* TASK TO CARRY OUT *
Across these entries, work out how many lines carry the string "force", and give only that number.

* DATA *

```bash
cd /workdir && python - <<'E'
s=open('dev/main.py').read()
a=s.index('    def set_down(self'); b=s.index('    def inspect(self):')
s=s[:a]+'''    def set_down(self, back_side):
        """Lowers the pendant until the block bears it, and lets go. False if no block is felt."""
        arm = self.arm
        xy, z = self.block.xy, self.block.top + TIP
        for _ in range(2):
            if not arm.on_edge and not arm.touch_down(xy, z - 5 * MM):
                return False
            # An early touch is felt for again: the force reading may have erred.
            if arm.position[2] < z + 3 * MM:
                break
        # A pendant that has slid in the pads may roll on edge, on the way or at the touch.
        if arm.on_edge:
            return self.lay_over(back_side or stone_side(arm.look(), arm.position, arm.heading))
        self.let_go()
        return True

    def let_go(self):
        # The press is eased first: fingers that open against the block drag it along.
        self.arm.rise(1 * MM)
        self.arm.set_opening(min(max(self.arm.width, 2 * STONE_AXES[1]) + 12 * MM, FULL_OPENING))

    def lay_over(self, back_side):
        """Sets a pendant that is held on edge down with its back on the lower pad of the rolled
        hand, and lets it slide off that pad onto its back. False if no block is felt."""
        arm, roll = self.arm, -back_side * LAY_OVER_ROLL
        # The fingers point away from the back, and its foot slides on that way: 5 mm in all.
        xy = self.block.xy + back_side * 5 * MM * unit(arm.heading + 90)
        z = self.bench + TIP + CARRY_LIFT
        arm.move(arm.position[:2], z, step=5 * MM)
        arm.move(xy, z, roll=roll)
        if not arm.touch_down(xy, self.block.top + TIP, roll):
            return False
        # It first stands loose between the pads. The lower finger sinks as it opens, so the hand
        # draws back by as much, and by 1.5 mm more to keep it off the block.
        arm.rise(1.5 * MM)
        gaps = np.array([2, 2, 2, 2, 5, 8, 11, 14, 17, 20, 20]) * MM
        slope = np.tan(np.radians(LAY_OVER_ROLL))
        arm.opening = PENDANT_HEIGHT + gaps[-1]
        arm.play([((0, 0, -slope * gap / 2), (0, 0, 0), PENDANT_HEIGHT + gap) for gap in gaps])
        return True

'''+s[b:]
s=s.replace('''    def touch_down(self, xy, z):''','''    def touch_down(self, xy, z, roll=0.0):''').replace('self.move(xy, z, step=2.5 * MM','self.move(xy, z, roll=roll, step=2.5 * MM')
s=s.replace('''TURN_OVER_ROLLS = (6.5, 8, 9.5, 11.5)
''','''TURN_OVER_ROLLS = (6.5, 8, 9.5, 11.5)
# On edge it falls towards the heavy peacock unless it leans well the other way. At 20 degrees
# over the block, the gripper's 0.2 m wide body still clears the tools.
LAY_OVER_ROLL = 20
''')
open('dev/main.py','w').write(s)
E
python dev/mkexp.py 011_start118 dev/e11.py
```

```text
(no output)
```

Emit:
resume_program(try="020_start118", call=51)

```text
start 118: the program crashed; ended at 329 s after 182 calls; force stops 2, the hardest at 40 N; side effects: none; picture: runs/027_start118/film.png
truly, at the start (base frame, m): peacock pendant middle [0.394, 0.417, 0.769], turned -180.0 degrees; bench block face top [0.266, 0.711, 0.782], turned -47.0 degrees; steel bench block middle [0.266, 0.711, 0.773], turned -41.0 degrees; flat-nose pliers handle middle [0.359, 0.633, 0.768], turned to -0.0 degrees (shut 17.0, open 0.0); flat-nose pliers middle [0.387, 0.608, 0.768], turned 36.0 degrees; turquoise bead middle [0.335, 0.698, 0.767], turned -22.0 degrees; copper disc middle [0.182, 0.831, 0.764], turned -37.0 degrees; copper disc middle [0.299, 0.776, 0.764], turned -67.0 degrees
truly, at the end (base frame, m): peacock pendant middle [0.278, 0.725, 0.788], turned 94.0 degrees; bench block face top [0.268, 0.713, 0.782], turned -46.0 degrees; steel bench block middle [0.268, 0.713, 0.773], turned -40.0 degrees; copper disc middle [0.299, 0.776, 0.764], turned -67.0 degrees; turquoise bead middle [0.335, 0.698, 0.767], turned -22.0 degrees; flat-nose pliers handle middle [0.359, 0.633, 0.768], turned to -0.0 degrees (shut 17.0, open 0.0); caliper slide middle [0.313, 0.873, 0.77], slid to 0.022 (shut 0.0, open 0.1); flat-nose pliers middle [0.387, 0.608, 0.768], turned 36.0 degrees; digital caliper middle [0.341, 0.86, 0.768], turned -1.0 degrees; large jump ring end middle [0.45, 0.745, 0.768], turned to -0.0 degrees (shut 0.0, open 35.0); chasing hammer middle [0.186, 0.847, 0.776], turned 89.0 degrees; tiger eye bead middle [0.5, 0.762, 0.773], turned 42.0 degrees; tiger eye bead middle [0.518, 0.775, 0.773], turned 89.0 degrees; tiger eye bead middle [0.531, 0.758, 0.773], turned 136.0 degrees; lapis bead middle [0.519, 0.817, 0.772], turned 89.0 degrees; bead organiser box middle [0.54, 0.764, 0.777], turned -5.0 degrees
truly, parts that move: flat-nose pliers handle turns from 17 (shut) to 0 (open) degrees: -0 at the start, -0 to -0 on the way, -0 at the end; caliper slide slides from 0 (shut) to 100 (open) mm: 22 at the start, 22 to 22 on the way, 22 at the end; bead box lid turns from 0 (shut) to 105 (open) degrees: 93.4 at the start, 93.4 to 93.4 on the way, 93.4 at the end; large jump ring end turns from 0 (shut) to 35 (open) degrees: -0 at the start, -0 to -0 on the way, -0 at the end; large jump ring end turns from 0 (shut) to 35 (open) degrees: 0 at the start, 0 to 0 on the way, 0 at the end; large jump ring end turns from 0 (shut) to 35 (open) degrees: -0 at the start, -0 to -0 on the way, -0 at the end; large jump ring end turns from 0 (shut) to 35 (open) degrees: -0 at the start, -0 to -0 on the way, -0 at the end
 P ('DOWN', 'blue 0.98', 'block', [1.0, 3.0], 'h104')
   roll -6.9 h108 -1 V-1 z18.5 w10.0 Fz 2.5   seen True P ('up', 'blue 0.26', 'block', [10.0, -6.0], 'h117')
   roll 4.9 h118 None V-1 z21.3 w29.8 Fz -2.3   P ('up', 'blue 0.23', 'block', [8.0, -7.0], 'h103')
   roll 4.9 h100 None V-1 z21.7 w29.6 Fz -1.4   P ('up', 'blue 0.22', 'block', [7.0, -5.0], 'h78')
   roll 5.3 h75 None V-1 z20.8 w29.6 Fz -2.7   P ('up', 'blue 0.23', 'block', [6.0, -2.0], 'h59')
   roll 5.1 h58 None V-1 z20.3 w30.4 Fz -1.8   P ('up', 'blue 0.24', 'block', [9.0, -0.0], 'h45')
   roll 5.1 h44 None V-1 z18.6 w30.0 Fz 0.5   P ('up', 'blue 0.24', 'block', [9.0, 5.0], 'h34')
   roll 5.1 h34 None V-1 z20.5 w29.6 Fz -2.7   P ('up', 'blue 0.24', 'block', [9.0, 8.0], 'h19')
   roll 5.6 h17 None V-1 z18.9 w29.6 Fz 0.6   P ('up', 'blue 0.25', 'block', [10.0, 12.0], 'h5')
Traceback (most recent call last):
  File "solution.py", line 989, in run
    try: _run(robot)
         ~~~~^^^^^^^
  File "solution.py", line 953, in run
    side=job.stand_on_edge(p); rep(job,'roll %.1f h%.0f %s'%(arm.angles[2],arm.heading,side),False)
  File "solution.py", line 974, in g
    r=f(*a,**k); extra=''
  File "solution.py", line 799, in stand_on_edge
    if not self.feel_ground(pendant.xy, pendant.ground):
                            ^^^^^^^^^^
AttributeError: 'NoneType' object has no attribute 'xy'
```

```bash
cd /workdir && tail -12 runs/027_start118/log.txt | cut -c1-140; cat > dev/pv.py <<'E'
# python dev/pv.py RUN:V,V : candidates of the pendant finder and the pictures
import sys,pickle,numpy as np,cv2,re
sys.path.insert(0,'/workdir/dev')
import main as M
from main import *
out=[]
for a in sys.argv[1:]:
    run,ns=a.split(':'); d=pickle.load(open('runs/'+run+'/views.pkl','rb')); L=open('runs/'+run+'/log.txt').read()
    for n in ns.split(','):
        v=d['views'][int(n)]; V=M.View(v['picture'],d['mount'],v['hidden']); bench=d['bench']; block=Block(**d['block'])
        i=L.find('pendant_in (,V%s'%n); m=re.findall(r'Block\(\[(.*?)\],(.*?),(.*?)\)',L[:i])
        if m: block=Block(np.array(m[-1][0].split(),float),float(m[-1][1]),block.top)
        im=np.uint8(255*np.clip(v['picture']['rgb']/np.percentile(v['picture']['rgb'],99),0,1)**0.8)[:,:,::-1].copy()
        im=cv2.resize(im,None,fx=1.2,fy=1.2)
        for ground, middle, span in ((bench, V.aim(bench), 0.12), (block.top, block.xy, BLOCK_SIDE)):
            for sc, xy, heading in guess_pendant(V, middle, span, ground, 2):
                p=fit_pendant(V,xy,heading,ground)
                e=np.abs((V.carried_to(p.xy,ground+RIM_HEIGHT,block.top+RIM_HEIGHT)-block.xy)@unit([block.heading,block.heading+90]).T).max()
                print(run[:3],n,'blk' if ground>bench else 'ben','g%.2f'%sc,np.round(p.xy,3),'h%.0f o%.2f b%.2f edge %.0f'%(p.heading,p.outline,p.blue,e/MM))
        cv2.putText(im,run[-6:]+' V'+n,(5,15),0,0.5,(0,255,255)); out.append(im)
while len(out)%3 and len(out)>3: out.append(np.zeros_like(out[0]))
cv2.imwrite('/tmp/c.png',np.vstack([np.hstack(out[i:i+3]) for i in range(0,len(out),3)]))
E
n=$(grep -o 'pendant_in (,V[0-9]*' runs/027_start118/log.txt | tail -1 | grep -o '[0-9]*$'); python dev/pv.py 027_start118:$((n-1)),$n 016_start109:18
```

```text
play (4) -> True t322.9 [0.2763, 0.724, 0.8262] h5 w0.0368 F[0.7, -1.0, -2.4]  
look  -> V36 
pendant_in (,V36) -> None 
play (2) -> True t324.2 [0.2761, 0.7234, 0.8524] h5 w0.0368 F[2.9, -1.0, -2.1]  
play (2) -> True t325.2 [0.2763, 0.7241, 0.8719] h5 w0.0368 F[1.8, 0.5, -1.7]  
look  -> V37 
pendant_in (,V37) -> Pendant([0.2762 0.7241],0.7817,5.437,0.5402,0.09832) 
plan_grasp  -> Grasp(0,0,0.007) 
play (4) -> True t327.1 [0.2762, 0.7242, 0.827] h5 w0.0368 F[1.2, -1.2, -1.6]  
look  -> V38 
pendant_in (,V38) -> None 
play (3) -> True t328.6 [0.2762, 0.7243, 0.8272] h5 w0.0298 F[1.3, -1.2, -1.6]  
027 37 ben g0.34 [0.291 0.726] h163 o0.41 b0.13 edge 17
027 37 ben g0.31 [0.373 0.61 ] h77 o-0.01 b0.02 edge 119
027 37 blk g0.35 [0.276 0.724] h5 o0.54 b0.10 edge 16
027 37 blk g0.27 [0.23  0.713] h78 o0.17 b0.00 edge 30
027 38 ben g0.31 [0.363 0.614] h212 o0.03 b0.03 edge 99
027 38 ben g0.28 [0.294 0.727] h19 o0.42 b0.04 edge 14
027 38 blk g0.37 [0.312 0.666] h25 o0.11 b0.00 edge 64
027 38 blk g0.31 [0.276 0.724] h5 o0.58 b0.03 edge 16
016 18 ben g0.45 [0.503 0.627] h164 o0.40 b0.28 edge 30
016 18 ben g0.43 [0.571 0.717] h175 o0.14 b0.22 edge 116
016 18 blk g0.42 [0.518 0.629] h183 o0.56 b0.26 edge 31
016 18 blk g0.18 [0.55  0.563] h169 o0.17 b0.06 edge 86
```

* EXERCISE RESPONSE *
2